I was fired about 18 months ago, and decided to go on a search for my dream job. I combined it with a writing project (your can read that here).

Part of the process was doing all the exercises in the job hunting book "What Color Is Your Parachute". It helped me create a very non-traditional one page resume. Your a writer, the process might work well for you. If I can answer any questions about it please contact me. Good luck finding your dream job.

Elizabeth said...

Hi Kate – first, it is so completely cool that you can write down a list of some of the things you’re good at like that. And what a fantastic list. I don’t know you well enough to presume but I think you should add curious and open. It’s my own bias, but I see curiosity and openness as things that create a lot of options. I have three stories to tell. One. Someone I used to work with left to help an environmental group open (well, first she had to help finish raising the money) a new environmental education center. For a while she did everything – soup to nuts, including figuring out what the classes should be and designing them and delivering them for a while. It has turned into an amazing place and such a fulfilling job -- it’s basically in the city and they take a lot of kids outside in a way that those kids otherwise wouldn’t get to go. I guess what I mean is there’s a whole bunch of flavors of work out there that combine teaching and sharing with things like your keen powers of observation and connection with the natural world.

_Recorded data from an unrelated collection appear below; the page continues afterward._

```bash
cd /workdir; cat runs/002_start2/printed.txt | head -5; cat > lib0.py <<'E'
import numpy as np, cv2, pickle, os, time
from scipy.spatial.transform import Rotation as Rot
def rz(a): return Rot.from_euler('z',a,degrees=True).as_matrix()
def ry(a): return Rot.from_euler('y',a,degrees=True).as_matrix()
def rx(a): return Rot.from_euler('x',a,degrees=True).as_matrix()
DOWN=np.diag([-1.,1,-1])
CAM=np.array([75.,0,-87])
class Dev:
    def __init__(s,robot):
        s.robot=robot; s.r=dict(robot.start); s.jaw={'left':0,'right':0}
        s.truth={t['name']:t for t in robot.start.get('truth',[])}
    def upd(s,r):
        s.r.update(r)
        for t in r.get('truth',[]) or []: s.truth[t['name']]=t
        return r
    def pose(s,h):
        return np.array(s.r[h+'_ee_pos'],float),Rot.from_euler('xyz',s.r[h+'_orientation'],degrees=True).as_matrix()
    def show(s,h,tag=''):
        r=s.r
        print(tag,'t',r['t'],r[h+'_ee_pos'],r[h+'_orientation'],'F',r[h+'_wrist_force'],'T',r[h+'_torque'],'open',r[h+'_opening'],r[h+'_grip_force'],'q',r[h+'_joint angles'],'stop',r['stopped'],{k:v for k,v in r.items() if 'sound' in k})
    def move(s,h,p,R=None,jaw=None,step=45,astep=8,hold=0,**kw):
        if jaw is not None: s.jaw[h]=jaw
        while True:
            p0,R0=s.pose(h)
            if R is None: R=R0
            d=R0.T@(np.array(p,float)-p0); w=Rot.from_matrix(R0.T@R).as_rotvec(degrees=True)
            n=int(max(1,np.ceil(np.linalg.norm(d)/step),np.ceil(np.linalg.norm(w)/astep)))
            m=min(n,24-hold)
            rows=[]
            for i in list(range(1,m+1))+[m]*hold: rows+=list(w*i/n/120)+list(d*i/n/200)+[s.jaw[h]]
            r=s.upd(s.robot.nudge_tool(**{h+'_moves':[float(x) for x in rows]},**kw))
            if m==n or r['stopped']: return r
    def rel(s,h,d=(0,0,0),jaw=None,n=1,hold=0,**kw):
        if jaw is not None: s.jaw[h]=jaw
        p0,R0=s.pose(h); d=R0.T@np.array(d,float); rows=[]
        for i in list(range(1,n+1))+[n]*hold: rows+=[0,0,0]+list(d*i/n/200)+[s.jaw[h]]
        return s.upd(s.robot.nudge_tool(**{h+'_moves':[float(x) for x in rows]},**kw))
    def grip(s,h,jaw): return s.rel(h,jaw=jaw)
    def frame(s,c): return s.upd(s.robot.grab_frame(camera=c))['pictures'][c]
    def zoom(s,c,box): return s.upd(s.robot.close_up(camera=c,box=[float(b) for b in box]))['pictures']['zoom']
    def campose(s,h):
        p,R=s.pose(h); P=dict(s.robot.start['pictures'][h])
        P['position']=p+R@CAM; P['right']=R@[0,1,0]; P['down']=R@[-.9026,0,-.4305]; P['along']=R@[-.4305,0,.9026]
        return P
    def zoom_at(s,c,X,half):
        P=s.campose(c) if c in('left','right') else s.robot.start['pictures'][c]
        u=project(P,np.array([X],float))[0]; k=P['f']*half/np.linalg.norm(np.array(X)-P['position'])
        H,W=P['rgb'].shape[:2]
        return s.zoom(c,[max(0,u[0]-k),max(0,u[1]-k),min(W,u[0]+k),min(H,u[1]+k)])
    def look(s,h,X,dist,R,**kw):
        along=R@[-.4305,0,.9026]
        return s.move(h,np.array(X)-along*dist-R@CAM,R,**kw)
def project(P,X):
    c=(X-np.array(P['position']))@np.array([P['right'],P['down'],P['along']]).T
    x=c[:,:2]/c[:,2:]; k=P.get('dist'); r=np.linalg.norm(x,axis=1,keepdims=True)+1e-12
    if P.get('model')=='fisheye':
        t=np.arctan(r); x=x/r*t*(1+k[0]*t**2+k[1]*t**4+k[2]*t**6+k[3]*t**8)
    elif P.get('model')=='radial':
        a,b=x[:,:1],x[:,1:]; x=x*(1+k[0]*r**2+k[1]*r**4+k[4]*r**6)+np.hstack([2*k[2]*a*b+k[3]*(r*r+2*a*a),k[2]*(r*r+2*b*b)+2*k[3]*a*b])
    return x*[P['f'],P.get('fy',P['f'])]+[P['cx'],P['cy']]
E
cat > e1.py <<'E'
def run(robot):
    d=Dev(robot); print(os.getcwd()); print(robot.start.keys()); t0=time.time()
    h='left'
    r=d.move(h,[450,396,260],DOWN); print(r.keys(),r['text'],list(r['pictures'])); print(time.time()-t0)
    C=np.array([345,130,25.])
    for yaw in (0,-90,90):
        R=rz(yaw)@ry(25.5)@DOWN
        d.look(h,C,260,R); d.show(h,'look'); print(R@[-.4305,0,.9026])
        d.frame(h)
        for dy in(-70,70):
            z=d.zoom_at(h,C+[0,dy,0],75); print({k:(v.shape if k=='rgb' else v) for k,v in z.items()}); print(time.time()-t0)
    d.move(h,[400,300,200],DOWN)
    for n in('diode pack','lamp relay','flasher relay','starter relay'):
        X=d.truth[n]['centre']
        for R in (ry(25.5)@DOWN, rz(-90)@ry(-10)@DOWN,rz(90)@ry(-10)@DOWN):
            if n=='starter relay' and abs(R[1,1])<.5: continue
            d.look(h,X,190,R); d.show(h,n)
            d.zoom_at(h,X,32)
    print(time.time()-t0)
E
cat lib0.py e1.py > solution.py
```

Second. I know someone who just finished a program to become a life coach and is starting up her coaching practice and I think she loves it. Really. She went to school for this in some amazing program the name of which I now can’t remember but if you’re interested I’ll find out.

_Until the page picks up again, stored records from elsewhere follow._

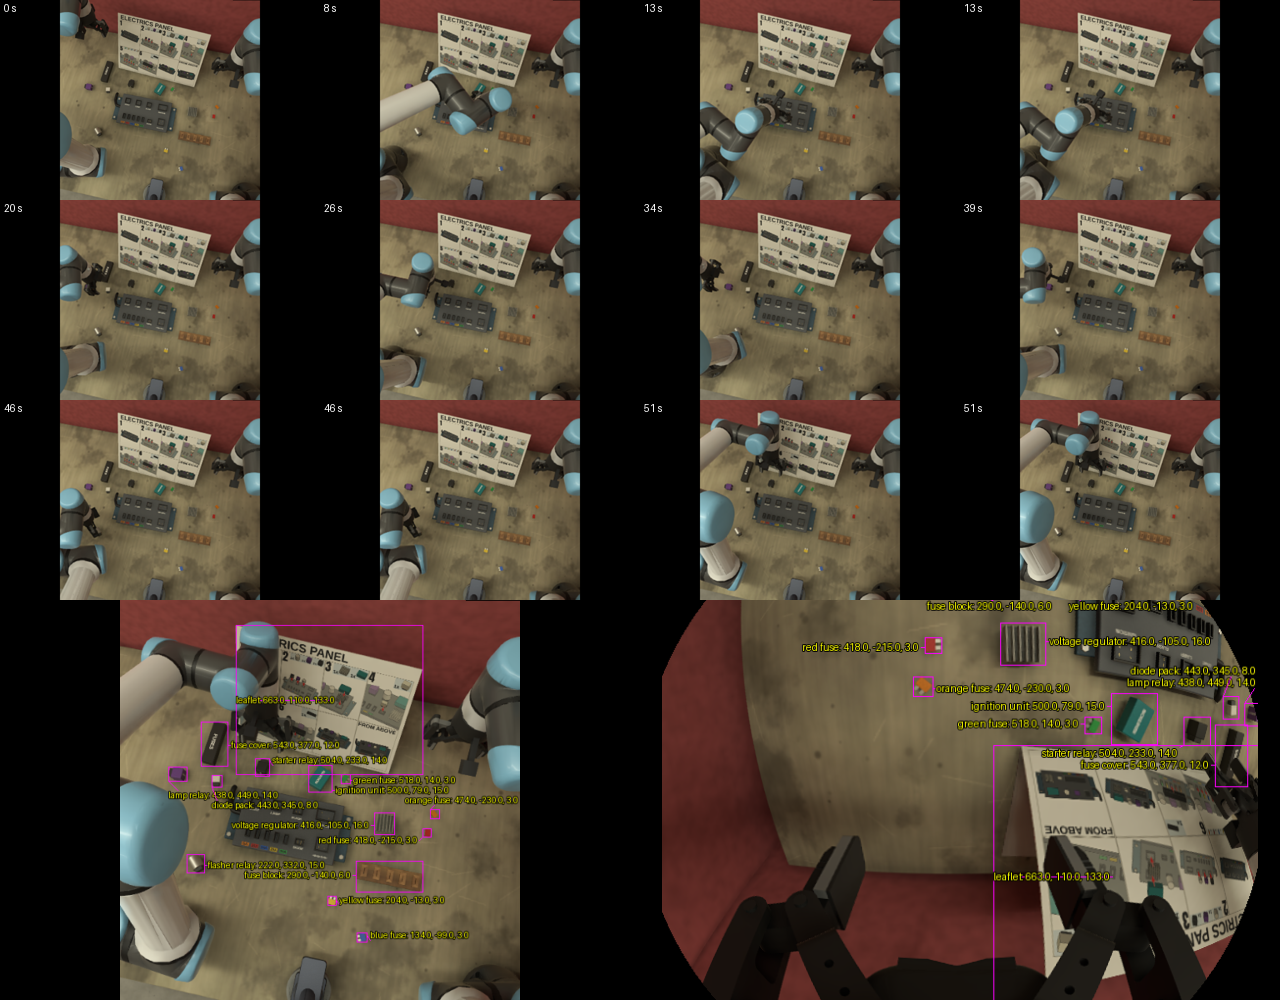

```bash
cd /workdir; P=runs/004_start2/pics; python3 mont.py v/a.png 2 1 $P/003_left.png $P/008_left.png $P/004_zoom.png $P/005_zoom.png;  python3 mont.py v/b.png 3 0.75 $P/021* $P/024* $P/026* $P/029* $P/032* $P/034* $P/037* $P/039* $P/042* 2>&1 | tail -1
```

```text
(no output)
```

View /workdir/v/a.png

Finally, I once used to spend a lot of time with someone who writes magazine articles and stuff like that (well, books too, but it was the magazine articles that always interested me); all non-fiction. Freelance stuff. His niche is mostly in an area related to some particular experiences he’d had and skills, and then he broadened it to other sort of related interests. Anyway, you could be a foreign correspondent. Or domestic. Or write for the New Yorker. Whatever. How neat, I think, to see some part of the world in some particular way and then find out more about it by talking to people, and then to share it through writing. I always thought he had the best job ever.

Thanks so much as always for your kind comments on the Liam blog – I so look forward to hearing from you. I hope you’re enjoying a weekend where you are fully and effortlessly tapped into your best self. . .With love,

Elizabeth

IF Optimist, then... said...

First of all, sorry that I was off the map for a few days. Hope your weekend is going well and that this trouble was mostly just transitory. A bad, shitty day. We all have them. That being said, I'm here to shove my foot into my big fat mouth...

All of the ideas to start on a new career path are interesting and awesome and such but...

What is your current #1 goal?

Is it to be more satisfied in your career? Is it to earn more money? Is it to be a published novelist? Is it to start your family in the next year?

I'd say start with your #1 priority GOAL and then work toward that. If you think you can work on two goals at once, then great, but don't bite off too many things that the same time.

You Kate, are an extraordinary and talented person. I know that you can achieve what you put your mind to. Now it's time to dig deep and decide what is the first thing to set your mind upon.